Fewer people are attending cultural events says new analysis by the National Endowment for the Arts.
Miller-McClune reports:
Omnivores — defined by sociologists as people who regularly participate in a broad range of cultural activities — represent a small minority of the population, but a large portion of the arts audience. In a new analysis recently released by the National Endowment for the Arts, author Mark J. Stern concludes that this engaged, energetic group is both shrinking in size and becoming less active.
Stern, a professor of social policy and practice at the University of Pennsylvania, describes this trend as “a double blow” to the nation’s arts organizations. In Age and Arts Participation: A Case Against Demographic Destiny, he argues the largely unexplained diminution of this group is a key reason attendance at arts events continues to dwindle.
Stern notes that, in recent decades, there has been “a precipitous decline in attendance” at art museums, plays, operas, dance performances, and concerts of both jazz and classical music.

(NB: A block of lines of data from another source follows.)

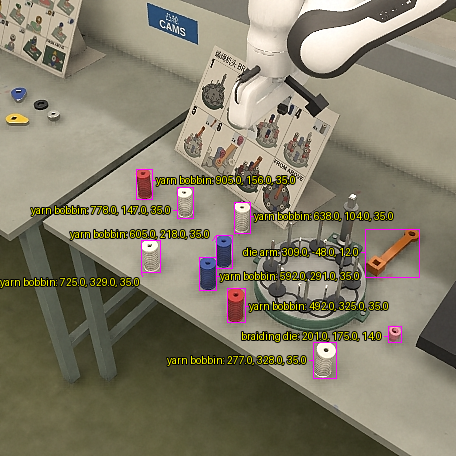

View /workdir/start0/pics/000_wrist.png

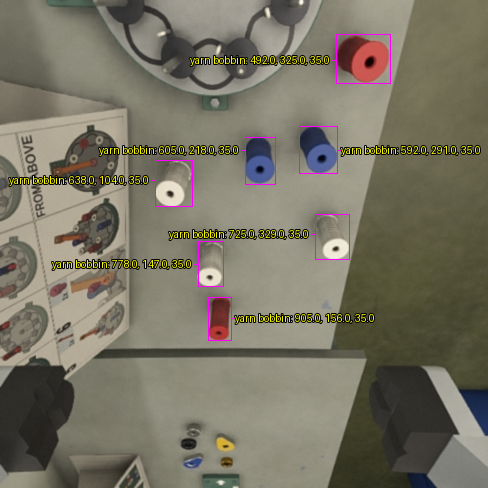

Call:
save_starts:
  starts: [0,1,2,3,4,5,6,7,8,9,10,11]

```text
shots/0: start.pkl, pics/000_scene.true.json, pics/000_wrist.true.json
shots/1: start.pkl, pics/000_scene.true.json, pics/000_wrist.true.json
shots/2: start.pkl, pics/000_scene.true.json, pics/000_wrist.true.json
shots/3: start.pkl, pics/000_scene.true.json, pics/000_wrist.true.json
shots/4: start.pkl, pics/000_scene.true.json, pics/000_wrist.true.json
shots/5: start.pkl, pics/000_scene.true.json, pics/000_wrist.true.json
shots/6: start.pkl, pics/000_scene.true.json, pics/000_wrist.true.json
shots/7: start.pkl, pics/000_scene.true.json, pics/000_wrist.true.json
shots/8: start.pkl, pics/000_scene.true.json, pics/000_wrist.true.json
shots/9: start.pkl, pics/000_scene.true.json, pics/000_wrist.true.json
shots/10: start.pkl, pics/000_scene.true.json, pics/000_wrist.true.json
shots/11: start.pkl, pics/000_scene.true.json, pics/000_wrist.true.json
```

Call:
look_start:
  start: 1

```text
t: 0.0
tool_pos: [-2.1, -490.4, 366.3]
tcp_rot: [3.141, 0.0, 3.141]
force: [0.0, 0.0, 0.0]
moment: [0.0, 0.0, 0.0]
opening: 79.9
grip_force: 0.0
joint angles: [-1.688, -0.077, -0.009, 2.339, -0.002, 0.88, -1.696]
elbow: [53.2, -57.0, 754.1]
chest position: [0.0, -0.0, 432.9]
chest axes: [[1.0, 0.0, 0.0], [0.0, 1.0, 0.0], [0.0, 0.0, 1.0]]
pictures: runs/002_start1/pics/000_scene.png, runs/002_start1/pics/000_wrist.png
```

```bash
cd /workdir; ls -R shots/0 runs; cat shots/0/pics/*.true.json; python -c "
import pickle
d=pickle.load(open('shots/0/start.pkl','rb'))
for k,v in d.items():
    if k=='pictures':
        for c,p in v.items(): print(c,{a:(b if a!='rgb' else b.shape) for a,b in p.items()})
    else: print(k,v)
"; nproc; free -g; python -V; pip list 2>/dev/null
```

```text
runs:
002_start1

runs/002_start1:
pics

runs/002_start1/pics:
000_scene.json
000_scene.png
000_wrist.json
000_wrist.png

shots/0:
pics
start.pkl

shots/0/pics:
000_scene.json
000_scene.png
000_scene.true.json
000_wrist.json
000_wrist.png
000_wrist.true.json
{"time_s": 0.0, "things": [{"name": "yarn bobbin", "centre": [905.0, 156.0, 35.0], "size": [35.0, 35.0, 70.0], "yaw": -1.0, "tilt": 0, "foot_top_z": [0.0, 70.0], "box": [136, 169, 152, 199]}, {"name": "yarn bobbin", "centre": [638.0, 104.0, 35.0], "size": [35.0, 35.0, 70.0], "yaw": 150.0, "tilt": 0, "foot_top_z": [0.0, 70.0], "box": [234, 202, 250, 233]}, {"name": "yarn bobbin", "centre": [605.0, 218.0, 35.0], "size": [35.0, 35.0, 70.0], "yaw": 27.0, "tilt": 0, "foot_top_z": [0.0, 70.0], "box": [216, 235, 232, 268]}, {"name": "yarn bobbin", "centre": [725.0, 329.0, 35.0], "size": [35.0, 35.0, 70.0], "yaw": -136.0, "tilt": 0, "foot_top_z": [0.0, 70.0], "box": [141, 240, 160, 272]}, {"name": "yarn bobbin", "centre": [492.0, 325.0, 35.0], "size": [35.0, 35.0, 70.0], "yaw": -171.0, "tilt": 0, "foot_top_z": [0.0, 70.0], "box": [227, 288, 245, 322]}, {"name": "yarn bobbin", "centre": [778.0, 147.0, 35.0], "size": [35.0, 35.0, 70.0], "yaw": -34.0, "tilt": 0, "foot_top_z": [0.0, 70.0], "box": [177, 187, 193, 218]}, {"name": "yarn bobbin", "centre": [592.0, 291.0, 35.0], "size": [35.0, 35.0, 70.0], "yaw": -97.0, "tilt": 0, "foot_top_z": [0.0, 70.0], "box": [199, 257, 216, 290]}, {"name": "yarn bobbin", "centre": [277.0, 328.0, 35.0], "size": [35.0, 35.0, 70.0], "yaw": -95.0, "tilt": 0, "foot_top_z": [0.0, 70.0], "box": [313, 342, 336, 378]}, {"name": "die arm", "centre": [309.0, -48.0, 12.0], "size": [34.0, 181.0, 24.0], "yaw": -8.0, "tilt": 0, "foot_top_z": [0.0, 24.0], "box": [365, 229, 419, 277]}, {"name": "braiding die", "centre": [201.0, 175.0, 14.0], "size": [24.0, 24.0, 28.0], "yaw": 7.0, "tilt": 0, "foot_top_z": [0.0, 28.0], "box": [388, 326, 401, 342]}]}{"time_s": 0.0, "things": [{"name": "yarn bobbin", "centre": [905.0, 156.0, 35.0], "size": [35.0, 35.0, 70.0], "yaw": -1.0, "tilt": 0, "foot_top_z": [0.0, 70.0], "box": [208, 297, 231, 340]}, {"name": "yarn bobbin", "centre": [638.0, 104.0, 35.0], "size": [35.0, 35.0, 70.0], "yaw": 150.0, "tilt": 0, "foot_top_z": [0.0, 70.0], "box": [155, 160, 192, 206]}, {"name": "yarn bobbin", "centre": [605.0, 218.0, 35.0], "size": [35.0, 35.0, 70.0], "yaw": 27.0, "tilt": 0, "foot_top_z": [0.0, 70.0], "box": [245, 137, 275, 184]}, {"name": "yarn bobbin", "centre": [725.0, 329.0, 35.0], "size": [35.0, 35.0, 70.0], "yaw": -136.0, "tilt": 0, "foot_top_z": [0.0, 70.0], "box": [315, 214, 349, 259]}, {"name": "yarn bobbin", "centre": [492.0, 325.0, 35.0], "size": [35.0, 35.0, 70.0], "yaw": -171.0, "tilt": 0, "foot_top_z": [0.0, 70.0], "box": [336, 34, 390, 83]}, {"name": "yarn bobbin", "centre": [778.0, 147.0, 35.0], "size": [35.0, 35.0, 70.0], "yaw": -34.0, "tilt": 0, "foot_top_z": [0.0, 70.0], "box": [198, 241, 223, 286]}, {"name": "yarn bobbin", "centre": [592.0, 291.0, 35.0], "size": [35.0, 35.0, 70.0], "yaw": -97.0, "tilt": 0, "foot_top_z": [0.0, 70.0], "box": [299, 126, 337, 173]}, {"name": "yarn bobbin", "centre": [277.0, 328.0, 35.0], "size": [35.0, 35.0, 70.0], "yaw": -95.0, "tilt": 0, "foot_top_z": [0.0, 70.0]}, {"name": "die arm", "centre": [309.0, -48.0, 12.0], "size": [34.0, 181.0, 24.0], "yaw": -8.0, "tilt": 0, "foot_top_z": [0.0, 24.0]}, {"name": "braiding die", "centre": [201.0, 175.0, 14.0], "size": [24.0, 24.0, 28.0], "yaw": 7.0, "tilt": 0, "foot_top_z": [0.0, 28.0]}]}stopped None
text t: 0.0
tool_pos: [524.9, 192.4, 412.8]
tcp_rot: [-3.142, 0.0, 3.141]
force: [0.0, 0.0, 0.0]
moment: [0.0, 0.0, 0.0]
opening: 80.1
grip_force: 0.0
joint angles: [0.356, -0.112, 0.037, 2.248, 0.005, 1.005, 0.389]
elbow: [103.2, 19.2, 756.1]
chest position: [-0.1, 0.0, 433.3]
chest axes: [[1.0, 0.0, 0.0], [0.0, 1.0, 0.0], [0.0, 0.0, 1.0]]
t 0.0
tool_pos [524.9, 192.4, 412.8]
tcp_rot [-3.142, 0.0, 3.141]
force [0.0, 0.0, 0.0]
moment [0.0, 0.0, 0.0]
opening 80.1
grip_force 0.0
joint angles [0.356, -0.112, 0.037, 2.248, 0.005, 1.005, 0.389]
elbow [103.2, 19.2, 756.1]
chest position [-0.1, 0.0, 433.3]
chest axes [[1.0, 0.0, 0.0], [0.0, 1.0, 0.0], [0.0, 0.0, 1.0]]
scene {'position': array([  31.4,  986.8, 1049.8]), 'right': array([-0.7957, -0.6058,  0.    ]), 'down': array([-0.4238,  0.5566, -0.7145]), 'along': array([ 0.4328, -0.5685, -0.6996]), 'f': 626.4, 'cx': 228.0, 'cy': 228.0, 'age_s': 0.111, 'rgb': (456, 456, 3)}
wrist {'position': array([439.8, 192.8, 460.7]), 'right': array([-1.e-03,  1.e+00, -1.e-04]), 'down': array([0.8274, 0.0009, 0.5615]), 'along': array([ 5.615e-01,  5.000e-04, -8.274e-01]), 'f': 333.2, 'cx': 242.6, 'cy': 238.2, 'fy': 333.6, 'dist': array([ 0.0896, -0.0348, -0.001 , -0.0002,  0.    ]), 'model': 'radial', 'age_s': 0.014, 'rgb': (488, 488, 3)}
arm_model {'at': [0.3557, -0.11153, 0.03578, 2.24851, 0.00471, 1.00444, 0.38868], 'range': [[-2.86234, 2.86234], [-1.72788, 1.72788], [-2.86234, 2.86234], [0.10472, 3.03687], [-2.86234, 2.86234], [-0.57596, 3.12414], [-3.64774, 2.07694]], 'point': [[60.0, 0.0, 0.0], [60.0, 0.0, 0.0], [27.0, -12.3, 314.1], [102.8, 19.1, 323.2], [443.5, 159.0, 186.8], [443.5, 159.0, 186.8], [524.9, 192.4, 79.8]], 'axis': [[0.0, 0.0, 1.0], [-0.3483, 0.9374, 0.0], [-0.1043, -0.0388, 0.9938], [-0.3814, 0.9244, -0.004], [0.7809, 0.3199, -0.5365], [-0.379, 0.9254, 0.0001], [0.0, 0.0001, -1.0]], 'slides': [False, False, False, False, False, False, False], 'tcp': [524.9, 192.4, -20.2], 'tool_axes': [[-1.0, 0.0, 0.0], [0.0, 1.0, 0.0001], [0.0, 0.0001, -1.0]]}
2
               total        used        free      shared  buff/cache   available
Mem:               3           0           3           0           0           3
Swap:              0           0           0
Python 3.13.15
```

According to NEA statistics, classical music attendance has declined at a 29 percent rate since 1982, with the steepest drop occurring form 2002 to 2008….
I’d hazard the guess that the omnivores spurred the survival of the arts not only in their attendance, but also in their working behind the scenes to support the arts.
Are you experiencing anything like this in terms of attendance in your church, that is, the “engaged, energetic group is both shrinking in size and becoming less active”? I sense such a pattern in churches, but perhaps it has always felt like that.